Peter J. Leithart
September 21, 2011
Category: Bible - OT - Deuteronomy,Hermeneutics
The NASB renders Deuteronomy 30:9 this way: “Then the Lord your God will prosper you abundantly in all the work of your hand, in the offspring of your body and in the offspring of your cattle and in the produce of your ground, for the Lord will again rejoice over you for good, just as He rejoiced over your fathers.”
If you follow the literal translations in the margin, it comes out this way: “Then the Lord your God will make you have excess for good in all the work of your hand, in the fruit of your womb and in the fruit of your cattle and in the fruit of your ground, for the Lord will again rejoice over you for good, just as he rejoiced over your fathers.”
What’s lost in translation? One might say nothing substantive is lost. But a great deal of the artistry of the verse is suppressed.
First, the NASB translation of the first clause as “will prosper you abundantly” makes it impossible to see that the verse is framed by references to Yahweh’s intention “for good.” The verse begins with “Lord will make you have excess for good” and ends with “the Lord will again rejoice over you for good.” The inclusio is elided.
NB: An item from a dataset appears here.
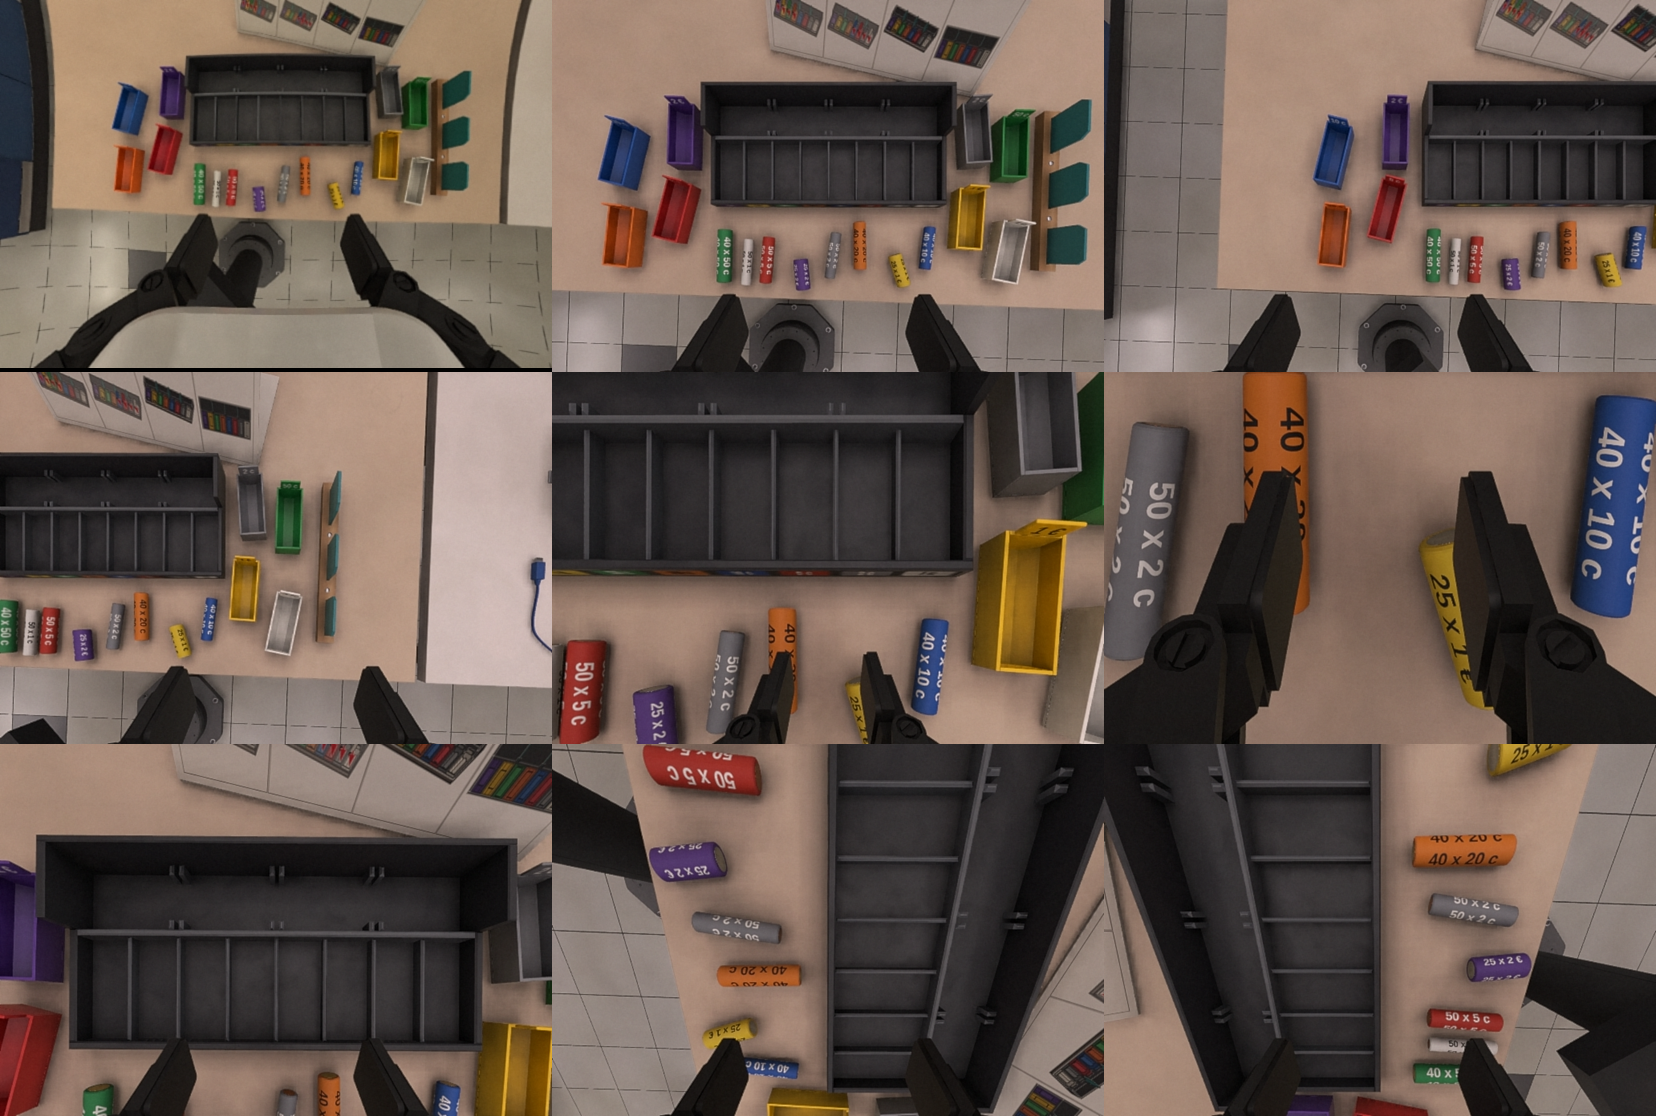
Second, by translating “fruit” in two different ways – “offspring” and “produce” – the NASB translation again suppresses the poetry because it suppresses the poetic repetition. The reader then misses the opportunity to think of children, calves, and plants as varieties of “fruit,” and misses the opportunity also to consider how a mother’s womb is like the womb of a cow and like the womb of the earth that produces fruit.
Third, structurally, the use of “offspring” and “produce” instead of fruit misses the intriguing numerological structure in the center of the verse. ”The good” that Yahweh makes and rejoices over is unpacked with four phrases – work of hand, fruit of womb, fruit of cattle, fruit of ground. That fourfold good is a global good, a good to the four corners, to the four points of the compass, a good in four dimensions of Israel’s agrarian life. But that fourfold good is divided by a 1 + 3 structure. Why? Why not use “fruit” throughout? Why not “fruit of the hands”? Whatever the answer to that question, the hand and its work is distinguished from the fruit that comes from womb, cattle, and ground. There’s a reason for that, but the reader of the NASB is never invited to consider that reason because the translation obscures the 1+ 3.
This text is an example of bad translation because there appears to be no rationale for the non-literal translation. We may not readily talk of the “fruit of the womb,” but the phrase is perfectly sensible. Why change it? ”Yahweh your God will make you have excess for good” is awkward, but it’s also perfectly sensible. I’m baffled by the translators’ decisions here.